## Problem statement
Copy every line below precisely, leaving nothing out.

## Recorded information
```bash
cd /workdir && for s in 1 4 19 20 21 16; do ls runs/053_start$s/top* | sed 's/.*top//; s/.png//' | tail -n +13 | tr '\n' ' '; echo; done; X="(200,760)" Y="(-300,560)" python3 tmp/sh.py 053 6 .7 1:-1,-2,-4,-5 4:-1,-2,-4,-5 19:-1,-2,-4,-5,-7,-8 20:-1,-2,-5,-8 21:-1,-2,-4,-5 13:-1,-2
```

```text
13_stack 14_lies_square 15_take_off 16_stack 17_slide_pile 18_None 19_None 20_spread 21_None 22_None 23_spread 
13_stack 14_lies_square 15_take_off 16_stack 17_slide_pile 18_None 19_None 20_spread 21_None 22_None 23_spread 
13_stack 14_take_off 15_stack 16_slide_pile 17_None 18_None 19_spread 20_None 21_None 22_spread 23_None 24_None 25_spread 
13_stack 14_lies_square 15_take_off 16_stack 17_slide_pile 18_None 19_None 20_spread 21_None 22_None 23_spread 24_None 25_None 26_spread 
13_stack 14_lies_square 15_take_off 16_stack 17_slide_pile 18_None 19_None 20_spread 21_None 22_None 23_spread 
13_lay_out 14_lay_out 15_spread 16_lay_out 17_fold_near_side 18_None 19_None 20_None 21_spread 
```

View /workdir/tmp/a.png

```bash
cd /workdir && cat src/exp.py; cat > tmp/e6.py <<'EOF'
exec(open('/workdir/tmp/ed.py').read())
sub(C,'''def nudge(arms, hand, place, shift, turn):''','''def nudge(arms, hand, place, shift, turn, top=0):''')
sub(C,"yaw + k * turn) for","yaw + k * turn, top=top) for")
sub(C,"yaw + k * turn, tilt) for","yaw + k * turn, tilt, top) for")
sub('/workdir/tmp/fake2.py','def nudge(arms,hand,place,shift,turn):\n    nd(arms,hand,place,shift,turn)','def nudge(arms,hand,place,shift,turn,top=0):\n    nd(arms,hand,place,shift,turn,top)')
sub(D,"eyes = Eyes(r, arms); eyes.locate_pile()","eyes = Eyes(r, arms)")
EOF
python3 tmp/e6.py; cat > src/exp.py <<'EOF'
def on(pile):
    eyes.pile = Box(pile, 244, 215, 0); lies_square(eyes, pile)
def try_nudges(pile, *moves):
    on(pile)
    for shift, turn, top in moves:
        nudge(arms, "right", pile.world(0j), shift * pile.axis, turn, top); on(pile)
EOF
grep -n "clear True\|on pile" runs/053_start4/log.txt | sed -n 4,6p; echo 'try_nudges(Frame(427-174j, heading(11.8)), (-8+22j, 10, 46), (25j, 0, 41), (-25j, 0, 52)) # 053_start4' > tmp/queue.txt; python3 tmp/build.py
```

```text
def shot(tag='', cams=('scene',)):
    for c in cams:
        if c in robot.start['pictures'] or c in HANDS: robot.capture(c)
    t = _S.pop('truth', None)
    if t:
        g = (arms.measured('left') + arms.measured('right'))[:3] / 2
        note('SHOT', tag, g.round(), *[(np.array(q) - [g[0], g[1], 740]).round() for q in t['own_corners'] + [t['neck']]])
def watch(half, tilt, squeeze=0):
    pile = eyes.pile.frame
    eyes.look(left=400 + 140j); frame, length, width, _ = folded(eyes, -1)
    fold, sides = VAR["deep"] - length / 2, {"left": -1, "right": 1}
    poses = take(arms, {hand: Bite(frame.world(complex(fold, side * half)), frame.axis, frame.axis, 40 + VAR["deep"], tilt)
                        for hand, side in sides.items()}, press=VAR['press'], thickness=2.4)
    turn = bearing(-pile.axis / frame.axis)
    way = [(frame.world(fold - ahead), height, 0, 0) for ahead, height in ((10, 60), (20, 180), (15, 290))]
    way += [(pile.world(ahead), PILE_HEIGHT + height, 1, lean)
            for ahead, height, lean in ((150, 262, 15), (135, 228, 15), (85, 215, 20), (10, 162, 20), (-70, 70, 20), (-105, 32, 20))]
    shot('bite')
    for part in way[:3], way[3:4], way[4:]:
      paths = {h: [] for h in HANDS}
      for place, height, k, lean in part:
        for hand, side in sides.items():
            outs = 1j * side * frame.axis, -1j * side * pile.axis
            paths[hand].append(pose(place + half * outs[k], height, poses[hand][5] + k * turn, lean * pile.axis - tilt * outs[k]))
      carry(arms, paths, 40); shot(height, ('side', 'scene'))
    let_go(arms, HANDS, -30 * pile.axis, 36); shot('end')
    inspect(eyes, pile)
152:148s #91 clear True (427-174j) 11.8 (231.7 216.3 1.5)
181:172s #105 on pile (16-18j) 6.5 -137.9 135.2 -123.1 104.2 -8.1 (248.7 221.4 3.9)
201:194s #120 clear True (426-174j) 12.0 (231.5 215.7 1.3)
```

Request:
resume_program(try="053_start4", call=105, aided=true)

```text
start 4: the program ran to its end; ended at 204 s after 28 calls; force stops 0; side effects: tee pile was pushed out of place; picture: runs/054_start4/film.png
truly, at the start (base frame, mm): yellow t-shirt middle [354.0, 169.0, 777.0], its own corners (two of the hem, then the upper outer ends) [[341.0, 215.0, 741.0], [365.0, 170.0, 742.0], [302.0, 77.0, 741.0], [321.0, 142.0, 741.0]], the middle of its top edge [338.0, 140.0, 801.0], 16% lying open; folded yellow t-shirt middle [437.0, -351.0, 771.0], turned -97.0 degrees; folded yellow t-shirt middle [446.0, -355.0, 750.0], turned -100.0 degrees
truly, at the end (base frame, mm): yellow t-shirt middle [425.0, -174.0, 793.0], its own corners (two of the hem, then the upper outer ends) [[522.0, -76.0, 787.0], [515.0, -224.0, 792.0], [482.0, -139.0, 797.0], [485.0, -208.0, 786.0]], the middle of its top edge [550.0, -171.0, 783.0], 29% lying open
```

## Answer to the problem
```bash
cd /workdir && for s in 1 4 19 20 21 16; do ls runs/053_start$s/top* | sed 's/.*top//; s/.png//' | tail -n +13 | tr '\n' ' '; echo; done; X="(200,760)" Y="(-300,560)" python3 tmp/sh.py 053 6 .7 1:-1,-2,-4,-5 4:-1,-2,-4,-5 19:-1,-2,-4,-5,-7,-8 20:-1,-2,-5,-8 21:-1,-2,-4,-5 13:-1,-2
```

```text
13_stack 14_lies_square 15_take_off 16_stack 17_slide_pile 18_None 19_None 20_spread 21_None 22_None 23_spread 
13_stack 14_lies_square 15_take_off 16_stack 17_slide_pile 18_None 19_None 20_spread 21_None 22_None 23_spread 
13_stack 14_take_off 15_stack 16_slide_pile 17_None 18_None 19_spread 20_None 21_None 22_spread 23_None 24_None 25_spread 
13_stack 14_lies_square 15_take_off 16_stack 17_slide_pile 18_None 19_None 20_spread 21_None 22_None 23_spread 24_None 25_None 26_spread 
13_stack 14_lies_square 15_take_off 16_stack 17_slide_pile 18_None 19_None 20_spread 21_None 22_None 23_spread 
13_lay_out 14_lay_out 15_spread 16_lay_out 17_fold_near_side 18_None 19_None 20_None 21_spread 
```

View /workdir/tmp/a.png

```bash
cd /workdir && cat src/exp.py; cat > tmp/e6.py <<'EOF'
exec(open('/workdir/tmp/ed.py').read())
sub(C,'''def nudge(arms, hand, place, shift, turn):''','''def nudge(arms, hand, place, shift, turn, top=0):''')
sub(C,"yaw + k * turn) for","yaw + k * turn, top=top) for")
sub(C,"yaw + k * turn, tilt) for","yaw + k * turn, tilt, top) for")
sub('/workdir/tmp/fake2.py','def nudge(arms,hand,place,shift,turn):\n    nd(arms,hand,place,shift,turn)','def nudge(arms,hand,place,shift,turn,top=0):\n    nd(arms,hand,place,shift,turn,top)')
sub(D,"eyes = Eyes(r, arms); eyes.locate_pile()","eyes = Eyes(r, arms)")
EOF
python3 tmp/e6.py; cat > src/exp.py <<'EOF'
def on(pile):
    eyes.pile = Box(pile, 244, 215, 0); lies_square(eyes, pile)
def try_nudges(pile, *moves):
    on(pile)
    for shift, turn, top in moves:
        nudge(arms, "right", pile.world(0j), shift * pile.axis, turn, top); on(pile)
EOF
grep -n "clear True\|on pile" runs/053_start4/log.txt | sed -n 4,6p; echo 'try_nudges(Frame(427-174j, heading(11.8)), (-8+22j, 10, 46), (25j, 0, 41), (-25j, 0, 52)) # 053_start4' > tmp/queue.txt; python3 tmp/build.py
```

```text
def shot(tag='', cams=('scene',)):
    for c in cams:
        if c in robot.start['pictures'] or c in HANDS: robot.capture(c)
    t = _S.pop('truth', None)
    if t:
        g = (arms.measured('left') + arms.measured('right'))[:3] / 2
        note('SHOT', tag, g.round(), *[(np.array(q) - [g[0], g[1], 740]).round() for q in t['own_corners'] + [t['neck']]])
def watch(half, tilt, squeeze=0):
    pile = eyes.pile.frame
    eyes.look(left=400 + 140j); frame, length, width, _ = folded(eyes, -1)
    fold, sides = VAR["deep"] - length / 2, {"left": -1, "right": 1}
    poses = take(arms, {hand: Bite(frame.world(complex(fold, side * half)), frame.axis, frame.axis, 40 + VAR["deep"], tilt)
                        for hand, side in sides.items()}, press=VAR['press'], thickness=2.4)
    turn = bearing(-pile.axis / frame.axis)
    way = [(frame.world(fold - ahead), height, 0, 0) for ahead, height in ((10, 60), (20, 180), (15, 290))]
    way += [(pile.world(ahead), PILE_HEIGHT + height, 1, lean)
            for ahead, height, lean in ((150, 262, 15), (135, 228, 15), (85, 215, 20), (10, 162, 20), (-70, 70, 20), (-105, 32, 20))]
    shot('bite')
    for part in way[:3], way[3:4], way[4:]:
      paths = {h: [] for h in HANDS}
      for place, height, k, lean in part:
        for hand, side in sides.items():
            outs = 1j * side * frame.axis, -1j * side * pile.axis
            paths[hand].append(pose(place + half * outs[k], height, poses[hand][5] + k * turn, lean * pile.axis - tilt * outs[k]))
      carry(arms, paths, 40); shot(height, ('side', 'scene'))
    let_go(arms, HANDS, -30 * pile.axis, 36); shot('end')
    inspect(eyes, pile)
152:148s #91 clear True (427-174j) 11.8 (231.7 216.3 1.5)
181:172s #105 on pile (16-18j) 6.5 -137.9 135.2 -123.1 104.2 -8.1 (248.7 221.4 3.9)
201:194s #120 clear True (426-174j) 12.0 (231.5 215.7 1.3)
```

Request:
resume_program(try="053_start4", call=105, aided=true)

```text
start 4: the program ran to its end; ended at 204 s after 28 calls; force stops 0; side effects: tee pile was pushed out of place; picture: runs/054_start4/film.png
truly, at the start (base frame, mm): yellow t-shirt middle [354.0, 169.0, 777.0], its own corners (two of the hem, then the upper outer ends) [[341.0, 215.0, 741.0], [365.0, 170.0, 742.0], [302.0, 77.0, 741.0], [321.0, 142.0, 741.0]], the middle of its top edge [338.0, 140.0, 801.0], 16% lying open; folded yellow t-shirt middle [437.0, -351.0, 771.0], turned -97.0 degrees; folded yellow t-shirt middle [446.0, -355.0, 750.0], turned -100.0 degrees
truly, at the end (base frame, mm): yellow t-shirt middle [425.0, -174.0, 793.0], its own corners (two of the hem, then the upper outer ends) [[522.0, -76.0, 787.0], [515.0, -224.0, 792.0], [482.0, -139.0, 797.0], [485.0, -208.0, 786.0]], the middle of its top edge [550.0, -171.0, 783.0], 29% lying open
```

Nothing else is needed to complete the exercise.